Zajrzyj na strony serwisu "II wojna światowa">>>
Uczestniczący w pochodzie głównie młodzi ludzie przeszli przez centrum miasta na plac Litewski. Skandowali m.in. "Pamiętamy o rotmistrzu", "Cześć i chwała bohaterom", "Pileckiego pamiętamy, komunistom żyć nie damy", "Patriotyzm to nie faszyzm", "Wielka Polska katolicka" i "W naszej pamięci żołnierze wyklęci". Na placu Litewskim odbył się krótki wiec.
Przedstawiciel lubelskiego oddziału Stowarzyszenia KoLiber, organizatora obchodów, Kacper Chołody podkreślił, że jeszcze 10 lat temu mało kto słyszał o postaci rotmistrza Pileckiego i żołnierzach wyklętych, do których się zaliczał.

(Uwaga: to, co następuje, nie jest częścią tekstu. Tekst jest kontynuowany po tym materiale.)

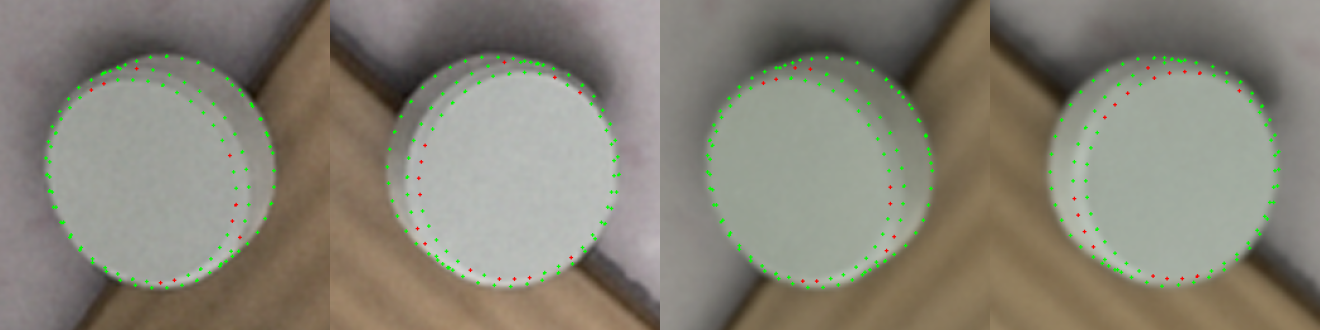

- Dzisiaj nazwisko rotmistrza Pileckiego i ta fraza "żołnierze wyklęci", przebijają się do głównych mediów i zaczynają być znane przeciętnym Polakom. I o to nam chodzi. Jeśli przebijamy barierę milczenia na ten temat, to już jest prosta droga do tego, by pamięć o rotmistrzu Pileckim i żołnierzach wyklętych trwała dzisiaj i w przyszłych pokoleniach; to już jest nie do zatrzymania - trzeba tylko czasu i wysiłku ludzi, którzy organizują marsze, konferencje, piszą książki na ten temat - powiedział Chołody.
Postać symboliczna
Przed marszem w kościele dominikanów na lubelskiej starówce odprawiona została msza św. w intencji rotmistrza Pileckiego. Wcześniej podczas sesji naukowej zatytułowanej "Witold Pilecki - zapomniany bohater" historycy dyskutowali o postrzeganiu postaci Pileckiego we współczesnej kulturze.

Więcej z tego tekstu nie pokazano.